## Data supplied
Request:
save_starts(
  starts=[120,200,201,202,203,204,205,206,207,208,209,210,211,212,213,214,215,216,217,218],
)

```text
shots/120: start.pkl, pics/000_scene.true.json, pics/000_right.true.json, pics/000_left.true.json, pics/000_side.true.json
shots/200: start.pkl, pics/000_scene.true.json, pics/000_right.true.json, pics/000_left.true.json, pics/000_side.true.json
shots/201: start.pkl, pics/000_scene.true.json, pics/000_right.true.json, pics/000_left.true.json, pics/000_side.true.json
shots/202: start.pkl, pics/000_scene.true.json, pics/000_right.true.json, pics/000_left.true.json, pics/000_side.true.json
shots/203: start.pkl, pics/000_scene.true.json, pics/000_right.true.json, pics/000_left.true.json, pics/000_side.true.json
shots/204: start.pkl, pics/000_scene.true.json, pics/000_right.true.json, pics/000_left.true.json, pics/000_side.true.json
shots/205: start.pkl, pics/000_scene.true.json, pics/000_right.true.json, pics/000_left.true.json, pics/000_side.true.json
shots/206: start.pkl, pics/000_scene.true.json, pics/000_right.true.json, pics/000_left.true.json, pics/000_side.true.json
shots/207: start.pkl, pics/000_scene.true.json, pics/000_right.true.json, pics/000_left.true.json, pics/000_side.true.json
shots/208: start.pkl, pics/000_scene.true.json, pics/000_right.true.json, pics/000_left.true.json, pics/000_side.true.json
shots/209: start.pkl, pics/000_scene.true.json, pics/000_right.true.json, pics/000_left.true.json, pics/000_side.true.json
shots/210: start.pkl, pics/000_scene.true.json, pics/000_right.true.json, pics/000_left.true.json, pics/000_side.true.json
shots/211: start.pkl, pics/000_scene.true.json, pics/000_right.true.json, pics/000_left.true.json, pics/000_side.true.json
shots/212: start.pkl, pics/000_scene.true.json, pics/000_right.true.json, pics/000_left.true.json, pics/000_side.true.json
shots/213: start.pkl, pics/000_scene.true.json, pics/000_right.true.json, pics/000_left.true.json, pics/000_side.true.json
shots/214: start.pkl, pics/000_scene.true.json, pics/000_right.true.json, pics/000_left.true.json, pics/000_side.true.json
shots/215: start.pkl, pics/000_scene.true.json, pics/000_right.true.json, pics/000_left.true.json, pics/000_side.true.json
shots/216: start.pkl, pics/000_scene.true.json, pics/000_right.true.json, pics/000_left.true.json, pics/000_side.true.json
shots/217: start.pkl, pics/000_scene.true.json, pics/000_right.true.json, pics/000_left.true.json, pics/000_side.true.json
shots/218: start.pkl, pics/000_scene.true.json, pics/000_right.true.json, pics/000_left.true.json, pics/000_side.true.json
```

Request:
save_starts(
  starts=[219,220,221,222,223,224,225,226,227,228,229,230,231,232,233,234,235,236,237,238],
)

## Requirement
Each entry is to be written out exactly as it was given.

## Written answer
Request:
save_starts(
  starts=[120,200,201,202,203,204,205,206,207,208,209,210,211,212,213,214,215,216,217,218],
)

```text
shots/120: start.pkl, pics/000_scene.true.json, pics/000_right.true.json, pics/000_left.true.json, pics/000_side.true.json
shots/200: start.pkl, pics/000_scene.true.json, pics/000_right.true.json, pics/000_left.true.json, pics/000_side.true.json
shots/201: start.pkl, pics/000_scene.true.json, pics/000_right.true.json, pics/000_left.true.json, pics/000_side.true.json
shots/202: start.pkl, pics/000_scene.true.json, pics/000_right.true.json, pics/000_left.true.json, pics/000_side.true.json
shots/203: start.pkl, pics/000_scene.true.json, pics/000_right.true.json, pics/000_left.true.json, pics/000_side.true.json
shots/204: start.pkl, pics/000_scene.true.json, pics/000_right.true.json, pics/000_left.true.json, pics/000_side.true.json
shots/205: start.pkl, pics/000_scene.true.json, pics/000_right.true.json, pics/000_left.true.json, pics/000_side.true.json
shots/206: start.pkl, pics/000_scene.true.json, pics/000_right.true.json, pics/000_left.true.json, pics/000_side.true.json
shots/207: start.pkl, pics/000_scene.true.json, pics/000_right.true.json, pics/000_left.true.json, pics/000_side.true.json
shots/208: start.pkl, pics/000_scene.true.json, pics/000_right.true.json, pics/000_left.true.json, pics/000_side.true.json
shots/209: start.pkl, pics/000_scene.true.json, pics/000_right.true.json, pics/000_left.true.json, pics/000_side.true.json
shots/210: start.pkl, pics/000_scene.true.json, pics/000_right.true.json, pics/000_left.true.json, pics/000_side.true.json
shots/211: start.pkl, pics/000_scene.true.json, pics/000_right.true.json, pics/000_left.true.json, pics/000_side.true.json
shots/212: start.pkl, pics/000_scene.true.json, pics/000_right.true.json, pics/000_left.true.json, pics/000_side.true.json
shots/213: start.pkl, pics/000_scene.true.json, pics/000_right.true.json, pics/000_left.true.json, pics/000_side.true.json
shots/214: start.pkl, pics/000_scene.true.json, pics/000_right.true.json, pics/000_left.true.json, pics/000_side.true.json
shots/215: start.pkl, pics/000_scene.true.json, pics/000_right.true.json, pics/000_left.true.json, pics/000_side.true.json
shots/216: start.pkl, pics/000_scene.true.json, pics/000_right.true.json, pics/000_left.true.json, pics/000_side.true.json
shots/217: start.pkl, pics/000_scene.true.json, pics/000_right.true.json, pics/000_left.true.json, pics/000_side.true.json
shots/218: start.pkl, pics/000_scene.true.json, pics/000_right.true.json, pics/000_left.true.json, pics/000_side.true.json
```

Request:
save_starts(
  starts=[219,220,221,222,223,224,225,226,227,228,229,230,231,232,233,234,235,236,237,238],
)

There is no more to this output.